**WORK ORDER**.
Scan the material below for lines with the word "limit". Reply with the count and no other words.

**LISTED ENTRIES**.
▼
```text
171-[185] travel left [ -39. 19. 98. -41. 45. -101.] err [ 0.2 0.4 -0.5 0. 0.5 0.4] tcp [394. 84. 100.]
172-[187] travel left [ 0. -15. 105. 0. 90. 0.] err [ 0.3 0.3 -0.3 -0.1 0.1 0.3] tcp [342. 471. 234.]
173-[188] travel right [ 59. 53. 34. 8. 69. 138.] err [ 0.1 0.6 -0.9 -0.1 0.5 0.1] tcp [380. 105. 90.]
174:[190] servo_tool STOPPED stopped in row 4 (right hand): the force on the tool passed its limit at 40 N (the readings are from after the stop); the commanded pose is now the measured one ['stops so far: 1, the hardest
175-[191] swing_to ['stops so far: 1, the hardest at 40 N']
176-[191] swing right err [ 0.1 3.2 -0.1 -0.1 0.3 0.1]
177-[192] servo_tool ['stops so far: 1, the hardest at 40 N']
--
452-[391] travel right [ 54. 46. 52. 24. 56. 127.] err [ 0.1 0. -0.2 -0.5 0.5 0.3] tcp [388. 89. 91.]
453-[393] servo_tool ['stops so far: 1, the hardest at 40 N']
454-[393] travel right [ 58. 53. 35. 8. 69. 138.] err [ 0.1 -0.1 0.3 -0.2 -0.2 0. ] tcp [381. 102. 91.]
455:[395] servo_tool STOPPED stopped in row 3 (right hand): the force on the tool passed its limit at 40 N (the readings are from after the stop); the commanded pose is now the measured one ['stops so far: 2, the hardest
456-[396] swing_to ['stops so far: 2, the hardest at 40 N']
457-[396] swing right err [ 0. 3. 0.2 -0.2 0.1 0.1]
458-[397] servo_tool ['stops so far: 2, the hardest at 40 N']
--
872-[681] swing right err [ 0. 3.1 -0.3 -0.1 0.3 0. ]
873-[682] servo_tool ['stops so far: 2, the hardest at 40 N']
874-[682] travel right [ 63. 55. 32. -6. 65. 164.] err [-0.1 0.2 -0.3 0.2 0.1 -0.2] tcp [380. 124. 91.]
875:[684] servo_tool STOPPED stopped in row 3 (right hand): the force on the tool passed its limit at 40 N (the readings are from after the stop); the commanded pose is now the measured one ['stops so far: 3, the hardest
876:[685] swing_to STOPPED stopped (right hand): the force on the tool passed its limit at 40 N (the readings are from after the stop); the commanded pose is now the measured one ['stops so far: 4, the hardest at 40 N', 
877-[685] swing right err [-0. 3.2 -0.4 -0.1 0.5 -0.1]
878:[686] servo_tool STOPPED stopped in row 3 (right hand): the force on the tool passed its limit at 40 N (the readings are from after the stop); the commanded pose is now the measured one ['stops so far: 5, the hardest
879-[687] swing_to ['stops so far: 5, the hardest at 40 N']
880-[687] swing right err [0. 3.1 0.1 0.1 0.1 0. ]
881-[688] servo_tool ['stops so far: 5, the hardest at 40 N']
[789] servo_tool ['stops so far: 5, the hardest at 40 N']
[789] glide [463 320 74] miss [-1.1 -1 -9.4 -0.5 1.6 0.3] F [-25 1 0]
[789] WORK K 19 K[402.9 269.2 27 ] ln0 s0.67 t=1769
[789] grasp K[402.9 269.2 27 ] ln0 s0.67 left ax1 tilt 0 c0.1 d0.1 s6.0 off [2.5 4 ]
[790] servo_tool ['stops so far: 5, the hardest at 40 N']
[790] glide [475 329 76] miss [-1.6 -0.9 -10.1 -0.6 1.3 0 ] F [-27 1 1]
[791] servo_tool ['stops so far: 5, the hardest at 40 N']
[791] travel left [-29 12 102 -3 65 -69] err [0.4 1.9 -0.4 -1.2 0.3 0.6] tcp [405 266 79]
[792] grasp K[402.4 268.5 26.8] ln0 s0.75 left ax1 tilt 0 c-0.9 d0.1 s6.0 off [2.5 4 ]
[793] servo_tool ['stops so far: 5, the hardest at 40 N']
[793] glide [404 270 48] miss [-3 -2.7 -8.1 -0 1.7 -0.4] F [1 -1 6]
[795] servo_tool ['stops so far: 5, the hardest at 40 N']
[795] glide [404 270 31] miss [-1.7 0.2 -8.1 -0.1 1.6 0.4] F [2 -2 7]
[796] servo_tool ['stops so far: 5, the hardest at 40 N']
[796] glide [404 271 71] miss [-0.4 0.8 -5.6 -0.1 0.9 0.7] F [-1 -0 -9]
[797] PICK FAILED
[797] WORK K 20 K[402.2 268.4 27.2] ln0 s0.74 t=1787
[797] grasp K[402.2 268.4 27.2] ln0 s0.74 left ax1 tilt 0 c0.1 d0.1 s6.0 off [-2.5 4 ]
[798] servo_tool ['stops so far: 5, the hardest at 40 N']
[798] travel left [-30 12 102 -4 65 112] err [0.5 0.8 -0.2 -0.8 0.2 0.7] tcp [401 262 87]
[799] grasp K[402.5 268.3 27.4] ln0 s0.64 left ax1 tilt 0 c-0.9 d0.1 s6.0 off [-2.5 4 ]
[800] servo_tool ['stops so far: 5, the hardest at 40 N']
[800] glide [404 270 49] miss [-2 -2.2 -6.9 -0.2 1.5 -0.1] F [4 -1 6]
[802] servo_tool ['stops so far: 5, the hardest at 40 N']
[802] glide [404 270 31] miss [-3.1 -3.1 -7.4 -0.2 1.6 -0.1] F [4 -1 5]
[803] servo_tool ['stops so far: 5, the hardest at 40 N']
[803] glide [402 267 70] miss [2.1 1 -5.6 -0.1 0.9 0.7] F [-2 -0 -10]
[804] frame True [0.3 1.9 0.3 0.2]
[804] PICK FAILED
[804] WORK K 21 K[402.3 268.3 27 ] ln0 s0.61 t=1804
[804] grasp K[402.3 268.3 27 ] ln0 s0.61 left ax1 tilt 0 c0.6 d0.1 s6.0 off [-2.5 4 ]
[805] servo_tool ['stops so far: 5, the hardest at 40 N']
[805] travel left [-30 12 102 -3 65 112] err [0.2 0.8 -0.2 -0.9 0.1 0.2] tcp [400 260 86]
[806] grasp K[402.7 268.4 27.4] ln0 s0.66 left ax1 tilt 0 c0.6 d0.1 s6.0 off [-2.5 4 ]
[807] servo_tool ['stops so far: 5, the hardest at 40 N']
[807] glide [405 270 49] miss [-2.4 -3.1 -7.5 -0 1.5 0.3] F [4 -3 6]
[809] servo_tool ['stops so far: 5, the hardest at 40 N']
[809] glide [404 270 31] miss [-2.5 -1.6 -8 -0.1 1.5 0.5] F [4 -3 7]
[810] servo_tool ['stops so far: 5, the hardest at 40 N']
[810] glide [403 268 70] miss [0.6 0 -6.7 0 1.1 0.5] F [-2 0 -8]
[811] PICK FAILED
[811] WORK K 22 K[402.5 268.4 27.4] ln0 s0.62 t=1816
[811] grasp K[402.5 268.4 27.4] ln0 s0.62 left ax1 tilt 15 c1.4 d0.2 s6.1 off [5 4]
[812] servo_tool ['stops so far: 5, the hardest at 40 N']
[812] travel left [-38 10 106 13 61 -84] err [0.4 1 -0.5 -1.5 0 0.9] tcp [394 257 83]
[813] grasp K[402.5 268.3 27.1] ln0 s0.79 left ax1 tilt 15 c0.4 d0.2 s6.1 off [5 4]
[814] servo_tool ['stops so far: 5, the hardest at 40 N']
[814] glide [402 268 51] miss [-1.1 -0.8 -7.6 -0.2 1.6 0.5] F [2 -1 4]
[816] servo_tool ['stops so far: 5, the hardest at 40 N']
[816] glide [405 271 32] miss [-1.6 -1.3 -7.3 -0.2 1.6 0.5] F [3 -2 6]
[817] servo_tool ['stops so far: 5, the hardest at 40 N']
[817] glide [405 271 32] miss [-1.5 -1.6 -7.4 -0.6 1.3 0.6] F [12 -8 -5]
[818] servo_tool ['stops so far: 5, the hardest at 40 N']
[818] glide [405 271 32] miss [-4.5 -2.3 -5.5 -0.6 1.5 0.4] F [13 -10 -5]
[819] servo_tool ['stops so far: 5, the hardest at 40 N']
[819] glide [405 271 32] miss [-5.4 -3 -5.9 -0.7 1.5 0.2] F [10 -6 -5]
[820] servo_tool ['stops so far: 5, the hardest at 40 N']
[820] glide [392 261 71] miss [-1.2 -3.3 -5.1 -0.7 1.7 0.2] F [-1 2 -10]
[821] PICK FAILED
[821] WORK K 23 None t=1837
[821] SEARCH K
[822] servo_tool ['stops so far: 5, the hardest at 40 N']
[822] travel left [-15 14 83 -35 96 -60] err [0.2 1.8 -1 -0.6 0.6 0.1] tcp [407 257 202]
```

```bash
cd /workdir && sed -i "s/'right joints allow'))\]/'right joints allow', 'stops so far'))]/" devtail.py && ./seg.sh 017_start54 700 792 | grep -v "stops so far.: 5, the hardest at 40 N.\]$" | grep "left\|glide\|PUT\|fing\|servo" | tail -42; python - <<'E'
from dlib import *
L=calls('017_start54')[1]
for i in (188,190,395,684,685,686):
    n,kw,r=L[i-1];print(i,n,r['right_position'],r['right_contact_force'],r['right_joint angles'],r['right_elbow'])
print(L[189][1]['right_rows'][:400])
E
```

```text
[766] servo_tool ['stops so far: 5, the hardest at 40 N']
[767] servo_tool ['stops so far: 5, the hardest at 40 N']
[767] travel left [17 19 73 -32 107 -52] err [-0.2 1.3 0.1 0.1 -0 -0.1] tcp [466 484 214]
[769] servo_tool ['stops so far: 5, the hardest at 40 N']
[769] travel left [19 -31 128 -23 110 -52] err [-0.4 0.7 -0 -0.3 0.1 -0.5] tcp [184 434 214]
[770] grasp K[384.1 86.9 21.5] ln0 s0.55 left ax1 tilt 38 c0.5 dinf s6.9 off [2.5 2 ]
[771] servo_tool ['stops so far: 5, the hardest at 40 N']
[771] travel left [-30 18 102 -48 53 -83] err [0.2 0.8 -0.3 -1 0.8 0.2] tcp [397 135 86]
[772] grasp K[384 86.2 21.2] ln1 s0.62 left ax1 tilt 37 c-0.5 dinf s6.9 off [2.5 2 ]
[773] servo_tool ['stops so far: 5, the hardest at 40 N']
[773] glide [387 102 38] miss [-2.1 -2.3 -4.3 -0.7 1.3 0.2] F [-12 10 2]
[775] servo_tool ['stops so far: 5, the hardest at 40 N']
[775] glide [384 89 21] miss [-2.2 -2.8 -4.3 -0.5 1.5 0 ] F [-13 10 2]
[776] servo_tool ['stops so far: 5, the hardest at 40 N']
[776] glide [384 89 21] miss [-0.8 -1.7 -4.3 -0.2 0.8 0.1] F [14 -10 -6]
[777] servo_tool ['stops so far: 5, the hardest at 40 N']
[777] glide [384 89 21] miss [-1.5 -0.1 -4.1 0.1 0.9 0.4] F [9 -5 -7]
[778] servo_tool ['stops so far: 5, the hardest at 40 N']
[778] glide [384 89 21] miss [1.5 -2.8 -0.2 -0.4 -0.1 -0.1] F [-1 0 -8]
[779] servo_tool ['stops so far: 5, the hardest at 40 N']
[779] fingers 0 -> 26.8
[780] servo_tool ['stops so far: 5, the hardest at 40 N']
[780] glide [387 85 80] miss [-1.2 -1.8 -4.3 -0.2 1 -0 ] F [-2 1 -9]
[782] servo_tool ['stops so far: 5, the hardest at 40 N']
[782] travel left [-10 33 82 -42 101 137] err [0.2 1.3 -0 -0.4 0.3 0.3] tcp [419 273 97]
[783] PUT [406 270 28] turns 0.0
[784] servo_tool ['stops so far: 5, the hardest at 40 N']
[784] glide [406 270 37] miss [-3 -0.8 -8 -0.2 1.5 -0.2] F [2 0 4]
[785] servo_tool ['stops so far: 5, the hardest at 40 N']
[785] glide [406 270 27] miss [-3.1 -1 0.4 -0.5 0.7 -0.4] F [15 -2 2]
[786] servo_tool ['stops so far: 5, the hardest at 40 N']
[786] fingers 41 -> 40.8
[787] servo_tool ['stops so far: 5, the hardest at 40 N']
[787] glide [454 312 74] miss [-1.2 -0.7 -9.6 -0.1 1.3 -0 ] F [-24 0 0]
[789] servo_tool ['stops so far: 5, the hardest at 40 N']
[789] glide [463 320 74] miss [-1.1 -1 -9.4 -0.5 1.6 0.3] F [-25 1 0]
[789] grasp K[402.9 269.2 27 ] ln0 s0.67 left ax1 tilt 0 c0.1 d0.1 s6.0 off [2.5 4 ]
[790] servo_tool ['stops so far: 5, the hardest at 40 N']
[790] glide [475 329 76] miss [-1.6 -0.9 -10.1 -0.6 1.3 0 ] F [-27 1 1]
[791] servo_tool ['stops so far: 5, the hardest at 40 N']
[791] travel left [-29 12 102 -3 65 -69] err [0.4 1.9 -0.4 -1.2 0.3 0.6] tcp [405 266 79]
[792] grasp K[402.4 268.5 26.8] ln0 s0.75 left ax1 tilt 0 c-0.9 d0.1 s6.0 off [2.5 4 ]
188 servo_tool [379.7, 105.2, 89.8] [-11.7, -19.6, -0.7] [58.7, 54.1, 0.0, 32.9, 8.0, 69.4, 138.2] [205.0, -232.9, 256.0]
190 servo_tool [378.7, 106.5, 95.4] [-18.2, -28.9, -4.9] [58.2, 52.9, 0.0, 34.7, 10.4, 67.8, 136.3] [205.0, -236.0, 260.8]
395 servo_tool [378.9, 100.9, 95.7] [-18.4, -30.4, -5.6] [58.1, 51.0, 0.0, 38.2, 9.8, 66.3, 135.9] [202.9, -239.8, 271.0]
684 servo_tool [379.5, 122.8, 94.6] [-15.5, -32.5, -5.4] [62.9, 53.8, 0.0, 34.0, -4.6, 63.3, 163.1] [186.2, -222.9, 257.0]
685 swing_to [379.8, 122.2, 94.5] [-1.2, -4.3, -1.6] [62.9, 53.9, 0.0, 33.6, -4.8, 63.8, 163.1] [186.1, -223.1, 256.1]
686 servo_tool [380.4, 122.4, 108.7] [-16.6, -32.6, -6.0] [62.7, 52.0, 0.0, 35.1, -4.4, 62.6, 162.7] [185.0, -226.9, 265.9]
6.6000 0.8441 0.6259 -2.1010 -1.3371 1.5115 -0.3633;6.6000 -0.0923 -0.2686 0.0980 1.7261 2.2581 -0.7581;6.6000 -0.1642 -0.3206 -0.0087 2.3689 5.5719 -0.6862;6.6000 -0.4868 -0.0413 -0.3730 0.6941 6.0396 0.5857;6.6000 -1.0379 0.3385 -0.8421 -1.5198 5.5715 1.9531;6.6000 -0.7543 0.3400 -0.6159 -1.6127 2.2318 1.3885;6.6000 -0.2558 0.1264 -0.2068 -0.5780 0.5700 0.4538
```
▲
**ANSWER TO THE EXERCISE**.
5